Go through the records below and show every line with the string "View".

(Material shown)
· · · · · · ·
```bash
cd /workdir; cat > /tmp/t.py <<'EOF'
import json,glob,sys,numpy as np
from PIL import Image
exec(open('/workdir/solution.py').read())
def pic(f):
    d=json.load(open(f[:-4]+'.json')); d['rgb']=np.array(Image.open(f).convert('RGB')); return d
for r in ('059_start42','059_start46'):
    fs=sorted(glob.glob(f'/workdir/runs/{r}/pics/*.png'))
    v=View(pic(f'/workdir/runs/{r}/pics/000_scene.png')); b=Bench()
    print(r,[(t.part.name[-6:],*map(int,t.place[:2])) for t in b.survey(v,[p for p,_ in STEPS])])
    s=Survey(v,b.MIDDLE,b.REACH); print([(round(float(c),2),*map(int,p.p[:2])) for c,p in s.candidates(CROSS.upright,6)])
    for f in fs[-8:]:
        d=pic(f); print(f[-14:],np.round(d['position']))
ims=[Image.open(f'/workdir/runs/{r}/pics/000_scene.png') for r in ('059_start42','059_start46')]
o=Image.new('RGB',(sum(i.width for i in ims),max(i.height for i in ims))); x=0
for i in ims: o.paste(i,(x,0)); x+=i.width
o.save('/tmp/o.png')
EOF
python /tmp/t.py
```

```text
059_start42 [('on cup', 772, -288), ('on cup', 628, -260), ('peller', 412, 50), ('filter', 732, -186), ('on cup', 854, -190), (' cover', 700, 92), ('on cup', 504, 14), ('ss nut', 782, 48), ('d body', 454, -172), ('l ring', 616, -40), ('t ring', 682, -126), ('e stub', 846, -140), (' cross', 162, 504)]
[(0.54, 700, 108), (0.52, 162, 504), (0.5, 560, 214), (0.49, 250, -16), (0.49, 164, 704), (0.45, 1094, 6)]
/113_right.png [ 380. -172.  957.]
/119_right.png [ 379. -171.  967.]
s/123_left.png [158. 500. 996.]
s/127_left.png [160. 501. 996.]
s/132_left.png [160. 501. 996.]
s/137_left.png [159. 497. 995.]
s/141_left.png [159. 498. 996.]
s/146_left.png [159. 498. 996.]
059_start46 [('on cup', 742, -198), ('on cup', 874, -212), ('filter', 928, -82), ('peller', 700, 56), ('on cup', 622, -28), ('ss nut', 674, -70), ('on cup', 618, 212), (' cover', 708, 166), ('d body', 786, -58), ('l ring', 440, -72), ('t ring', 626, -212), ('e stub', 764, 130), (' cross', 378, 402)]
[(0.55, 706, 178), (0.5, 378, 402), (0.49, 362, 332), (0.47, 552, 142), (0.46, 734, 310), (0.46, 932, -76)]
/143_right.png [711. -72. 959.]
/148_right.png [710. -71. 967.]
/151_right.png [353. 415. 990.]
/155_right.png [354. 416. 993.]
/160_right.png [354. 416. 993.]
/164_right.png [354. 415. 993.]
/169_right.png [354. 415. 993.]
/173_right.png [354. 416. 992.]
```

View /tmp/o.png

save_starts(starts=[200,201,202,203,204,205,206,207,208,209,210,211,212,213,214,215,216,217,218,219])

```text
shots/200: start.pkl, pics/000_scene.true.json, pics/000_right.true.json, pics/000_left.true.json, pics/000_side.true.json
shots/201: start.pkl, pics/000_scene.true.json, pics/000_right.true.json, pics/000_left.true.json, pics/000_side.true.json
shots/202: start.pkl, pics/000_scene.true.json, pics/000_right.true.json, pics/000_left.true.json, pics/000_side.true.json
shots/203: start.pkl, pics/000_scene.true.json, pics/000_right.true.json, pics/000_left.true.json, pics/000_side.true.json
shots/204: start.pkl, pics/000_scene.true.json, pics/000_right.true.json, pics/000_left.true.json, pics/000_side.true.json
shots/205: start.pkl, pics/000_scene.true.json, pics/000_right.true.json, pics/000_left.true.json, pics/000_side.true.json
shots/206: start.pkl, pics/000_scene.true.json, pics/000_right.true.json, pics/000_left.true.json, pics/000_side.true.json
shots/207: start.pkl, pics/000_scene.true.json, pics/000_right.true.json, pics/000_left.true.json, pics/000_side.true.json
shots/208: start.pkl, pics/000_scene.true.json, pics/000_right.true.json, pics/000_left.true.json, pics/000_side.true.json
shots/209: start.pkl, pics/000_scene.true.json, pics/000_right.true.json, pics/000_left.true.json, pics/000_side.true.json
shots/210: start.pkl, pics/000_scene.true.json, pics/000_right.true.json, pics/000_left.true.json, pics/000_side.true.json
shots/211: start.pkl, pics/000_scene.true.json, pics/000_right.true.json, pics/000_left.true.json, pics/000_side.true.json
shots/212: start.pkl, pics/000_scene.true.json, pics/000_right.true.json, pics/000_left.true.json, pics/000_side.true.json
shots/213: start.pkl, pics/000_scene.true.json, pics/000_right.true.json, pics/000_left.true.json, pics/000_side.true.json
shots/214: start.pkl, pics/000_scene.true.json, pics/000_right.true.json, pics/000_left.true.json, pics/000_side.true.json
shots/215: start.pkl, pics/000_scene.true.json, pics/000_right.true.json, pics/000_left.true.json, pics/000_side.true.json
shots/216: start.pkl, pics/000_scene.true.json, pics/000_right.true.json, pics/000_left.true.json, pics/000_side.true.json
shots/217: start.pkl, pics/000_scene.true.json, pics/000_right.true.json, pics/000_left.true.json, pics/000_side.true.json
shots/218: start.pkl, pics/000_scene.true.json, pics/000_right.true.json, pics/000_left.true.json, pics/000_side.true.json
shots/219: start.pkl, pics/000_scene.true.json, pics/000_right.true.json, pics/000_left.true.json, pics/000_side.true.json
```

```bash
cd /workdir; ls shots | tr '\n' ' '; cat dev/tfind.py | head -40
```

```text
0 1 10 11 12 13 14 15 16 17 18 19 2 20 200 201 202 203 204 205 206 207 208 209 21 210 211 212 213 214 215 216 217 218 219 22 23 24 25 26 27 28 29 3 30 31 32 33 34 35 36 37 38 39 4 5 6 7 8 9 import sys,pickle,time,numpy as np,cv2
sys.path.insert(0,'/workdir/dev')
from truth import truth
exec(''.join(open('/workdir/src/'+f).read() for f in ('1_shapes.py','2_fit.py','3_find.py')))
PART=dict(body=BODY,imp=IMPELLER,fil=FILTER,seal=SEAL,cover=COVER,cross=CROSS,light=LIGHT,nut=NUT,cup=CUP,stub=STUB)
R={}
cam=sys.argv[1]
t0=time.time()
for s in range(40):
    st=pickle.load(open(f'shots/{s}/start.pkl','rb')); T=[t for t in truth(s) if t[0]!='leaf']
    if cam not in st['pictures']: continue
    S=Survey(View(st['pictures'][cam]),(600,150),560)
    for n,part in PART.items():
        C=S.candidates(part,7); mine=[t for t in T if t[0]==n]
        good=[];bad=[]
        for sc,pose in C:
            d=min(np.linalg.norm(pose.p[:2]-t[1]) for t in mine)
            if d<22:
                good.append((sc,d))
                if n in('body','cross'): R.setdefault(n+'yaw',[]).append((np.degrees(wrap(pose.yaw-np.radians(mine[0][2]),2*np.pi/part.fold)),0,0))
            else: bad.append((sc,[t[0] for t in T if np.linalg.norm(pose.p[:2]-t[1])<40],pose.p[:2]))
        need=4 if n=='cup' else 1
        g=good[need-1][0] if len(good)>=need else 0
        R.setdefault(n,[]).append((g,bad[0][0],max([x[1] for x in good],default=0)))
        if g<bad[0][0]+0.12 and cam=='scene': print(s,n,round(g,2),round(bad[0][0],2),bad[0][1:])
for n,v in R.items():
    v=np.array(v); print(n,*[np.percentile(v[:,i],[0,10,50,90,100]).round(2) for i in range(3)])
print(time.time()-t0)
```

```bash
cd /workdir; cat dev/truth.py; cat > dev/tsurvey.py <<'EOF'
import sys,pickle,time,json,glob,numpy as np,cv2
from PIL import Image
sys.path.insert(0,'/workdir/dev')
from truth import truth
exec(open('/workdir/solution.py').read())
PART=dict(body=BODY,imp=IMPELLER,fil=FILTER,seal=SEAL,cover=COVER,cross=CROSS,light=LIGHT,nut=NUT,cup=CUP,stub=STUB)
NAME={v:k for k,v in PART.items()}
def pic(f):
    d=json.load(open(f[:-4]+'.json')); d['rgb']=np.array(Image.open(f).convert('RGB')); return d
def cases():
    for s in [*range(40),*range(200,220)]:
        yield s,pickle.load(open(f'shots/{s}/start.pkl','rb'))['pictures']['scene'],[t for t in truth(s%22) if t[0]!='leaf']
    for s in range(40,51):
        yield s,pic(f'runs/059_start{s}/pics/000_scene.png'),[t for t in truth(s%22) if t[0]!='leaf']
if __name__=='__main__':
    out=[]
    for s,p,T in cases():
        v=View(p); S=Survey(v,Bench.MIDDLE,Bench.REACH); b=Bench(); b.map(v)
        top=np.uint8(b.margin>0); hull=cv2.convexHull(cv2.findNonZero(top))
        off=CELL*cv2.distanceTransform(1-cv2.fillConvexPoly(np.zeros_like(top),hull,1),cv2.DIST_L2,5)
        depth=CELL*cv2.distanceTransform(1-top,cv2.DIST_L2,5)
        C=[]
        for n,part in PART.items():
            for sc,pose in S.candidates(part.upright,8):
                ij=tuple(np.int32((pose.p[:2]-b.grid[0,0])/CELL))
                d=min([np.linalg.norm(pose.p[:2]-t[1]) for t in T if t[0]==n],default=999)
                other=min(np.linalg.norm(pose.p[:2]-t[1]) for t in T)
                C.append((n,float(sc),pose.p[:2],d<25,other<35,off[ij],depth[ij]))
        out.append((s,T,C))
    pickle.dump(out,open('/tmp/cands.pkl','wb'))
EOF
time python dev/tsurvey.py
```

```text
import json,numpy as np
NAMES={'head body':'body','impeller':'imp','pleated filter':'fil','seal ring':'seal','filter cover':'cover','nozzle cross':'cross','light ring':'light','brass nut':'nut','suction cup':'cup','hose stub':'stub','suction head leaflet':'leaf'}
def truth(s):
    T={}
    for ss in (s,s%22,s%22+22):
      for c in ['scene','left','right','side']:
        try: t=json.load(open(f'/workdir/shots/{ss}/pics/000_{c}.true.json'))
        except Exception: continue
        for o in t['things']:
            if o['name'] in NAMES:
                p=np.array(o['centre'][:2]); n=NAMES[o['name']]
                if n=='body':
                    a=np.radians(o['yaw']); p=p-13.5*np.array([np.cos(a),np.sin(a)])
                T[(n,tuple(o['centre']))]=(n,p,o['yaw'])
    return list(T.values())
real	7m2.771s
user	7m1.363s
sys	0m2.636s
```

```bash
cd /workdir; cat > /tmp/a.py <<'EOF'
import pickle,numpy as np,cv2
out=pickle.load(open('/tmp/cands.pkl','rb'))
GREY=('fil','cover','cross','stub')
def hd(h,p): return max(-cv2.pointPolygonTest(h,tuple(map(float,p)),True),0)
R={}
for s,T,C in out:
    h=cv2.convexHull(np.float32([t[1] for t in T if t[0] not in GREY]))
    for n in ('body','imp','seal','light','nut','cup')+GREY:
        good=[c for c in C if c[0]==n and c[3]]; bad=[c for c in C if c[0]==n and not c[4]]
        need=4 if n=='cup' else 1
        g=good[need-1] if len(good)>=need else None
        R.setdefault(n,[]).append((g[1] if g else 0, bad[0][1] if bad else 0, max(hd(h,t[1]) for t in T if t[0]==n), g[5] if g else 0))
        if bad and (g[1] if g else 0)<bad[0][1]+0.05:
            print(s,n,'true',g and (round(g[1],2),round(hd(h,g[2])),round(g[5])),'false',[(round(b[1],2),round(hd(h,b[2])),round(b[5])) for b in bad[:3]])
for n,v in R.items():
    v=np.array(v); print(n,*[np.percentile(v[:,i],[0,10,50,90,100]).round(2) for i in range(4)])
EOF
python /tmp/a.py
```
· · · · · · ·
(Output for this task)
    v=View(pic(f'/workdir/runs/{r}/pics/000_scene.png')); b=Bench()
View /tmp/o.png
    S=Survey(View(st['pictures'][cam]),(600,150),560)
        v=View(p); S=Survey(v,Bench.MIDDLE,Bench.REACH); b=Bench(); b.map(v)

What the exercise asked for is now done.